Set up your shell station: Set up 4 cans or boxes of the same height into an open square and drape 4 wooden spoons across them to create a place to hang and shape the taco shells.
Make the batter: In a large mixing bowl, whisk the egg whites, sugar, milk, 2 tablespoons of the butter, vanilla, and salt until smooth. Sift in the flour and whisk until smooth.

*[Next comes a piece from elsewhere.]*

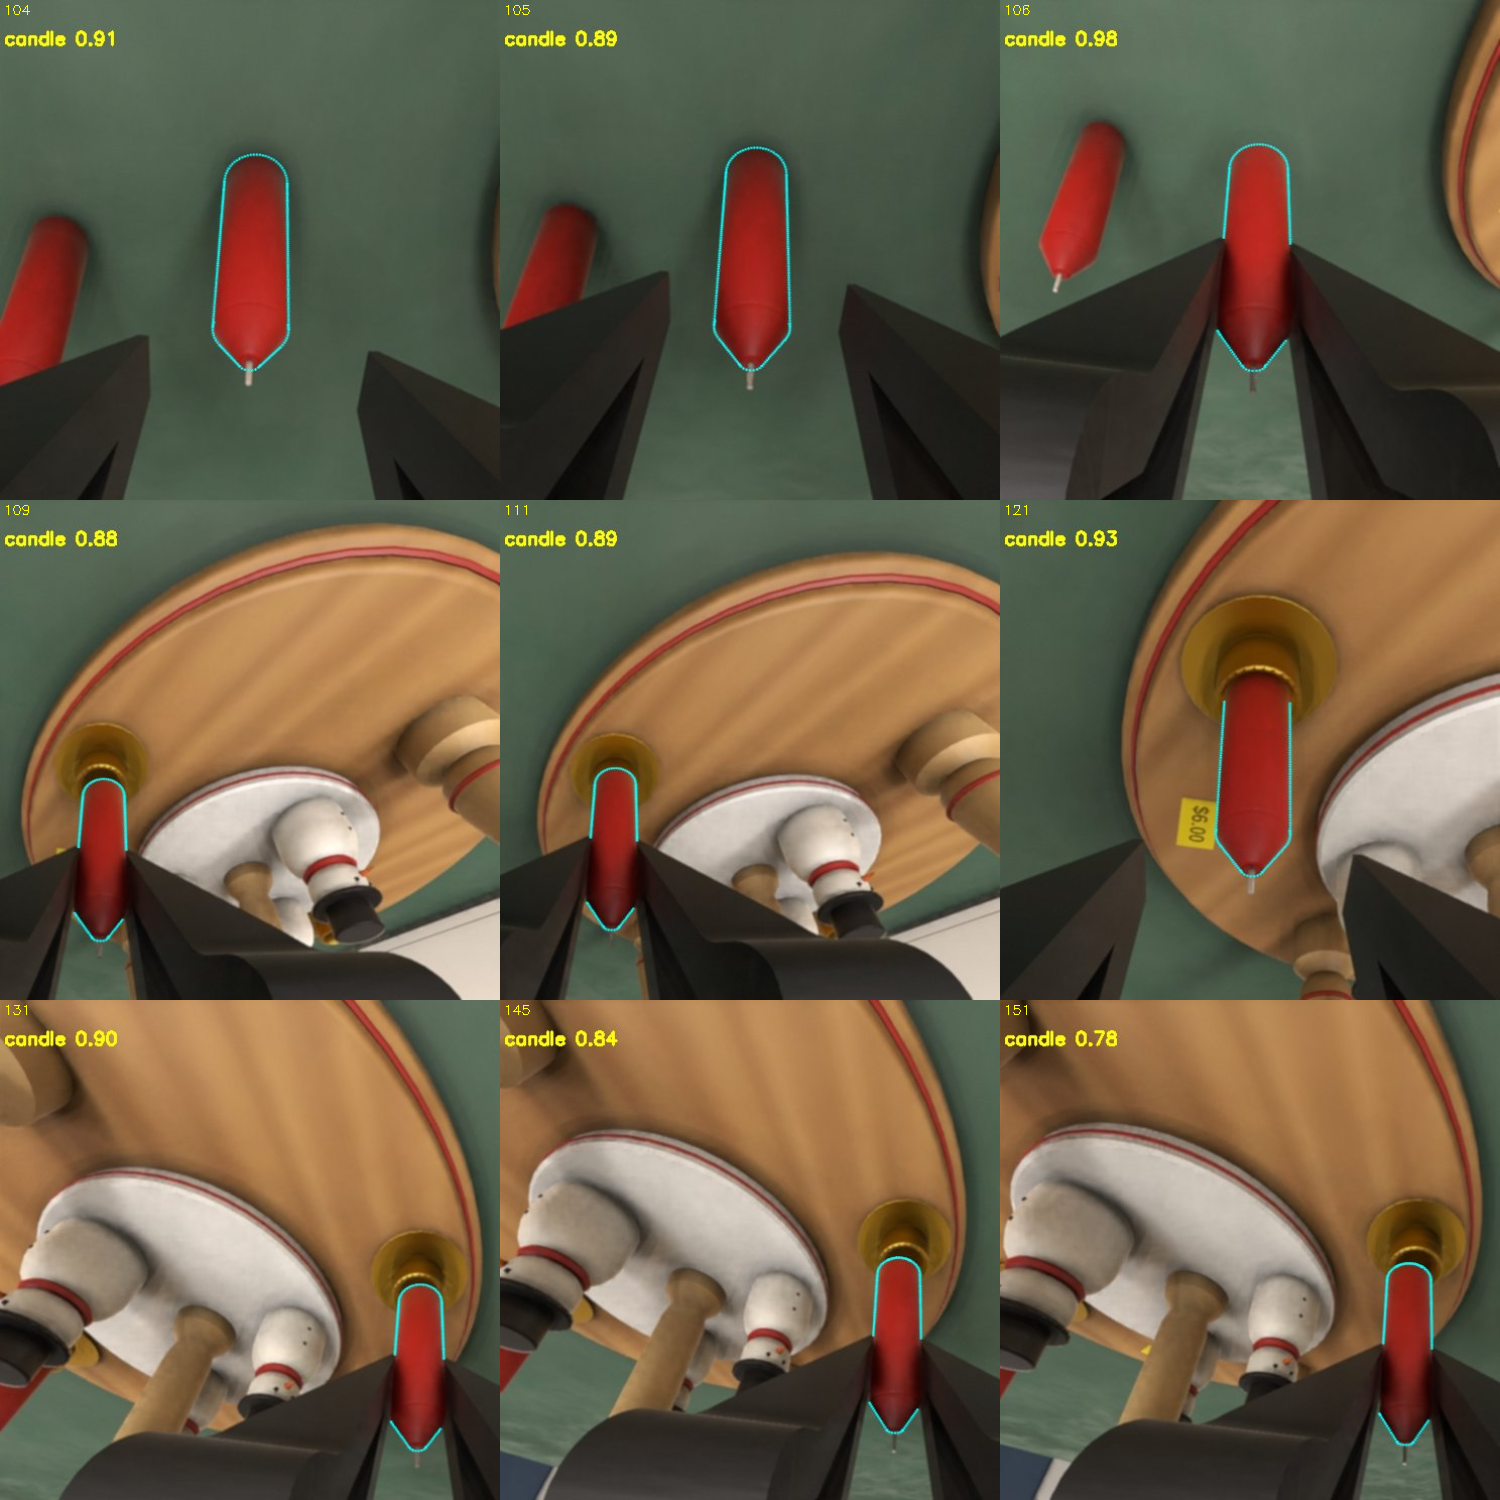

Cook the shells: Preheat the Cravings Enamel Skillet over medium heat. Add about ¼ cup of the batter, creating a thin circle. Cook until the top is covered in small bubbles, about 3 to 4 minutes, and gently flip. Repeat on the second side. Remove from pan and let cool slightly until safe to handle, about 2 minutes. Bend the rounds into taco shapes, with about 1 inch space in the middle of the taco. Hang each waffle over a spoon to let it cool into its shape for about 15 minutes. Repeat with the remaining waffles and spoons.
Oven instructions: Preheat the oven to 375 F while you make the batter for the shells. On a baking sheet lined with parchment paper add 2 tablespoons of the batter, creating a thin circle. Use an offset spatula to help spread the batter. Repeat 1 or 2 more times. Bake for 5 to 6 minutes or until the edges are golden. Remove from oven and while keeping the shells in parchment, form them into taco shells. Let cool fully. If you are working in batches, set up 2 large cans and arrange a wooden spoon across them, hang each shell over the spoon to let it cool into its shape (~15 minutes). Repeat with the remaining batter.
Fill the tacos: Arrange a dinner plate on an even surface in your freezer. Once the tacos have cooled and hardened into shape, work quickly to fill each with ⅓ - ½ cup ice cream, gently shaping the ice cream to fit into the taco; use an offset spatula or knife to scrape off any excess ice cream. As you fill them, arrange them on the plate in the freezer. Repeat with the remaining waffle tacos and ice cream. While the waffles are freezing, place the chocolate and oil in a small microwave-safe plate with rounded edges or shallow bowl. Microwave on high, stopping and stirring every 45 seconds, until melted, 2 minutes total. Stir in the peanuts and the flaky salt.
Dip and top: Remove the tacos from the freezer and dip each one in the melted chocolate-peanut mixture, completely covering the ice cream and letting the chocolate cover about ½ inch of the taco itself. Let the chocolate harden slightly (about 1 minute), dip again, then return the chocolate to the plate and freeze. Repeat with the remaining tacos and chocolate-peanut dip.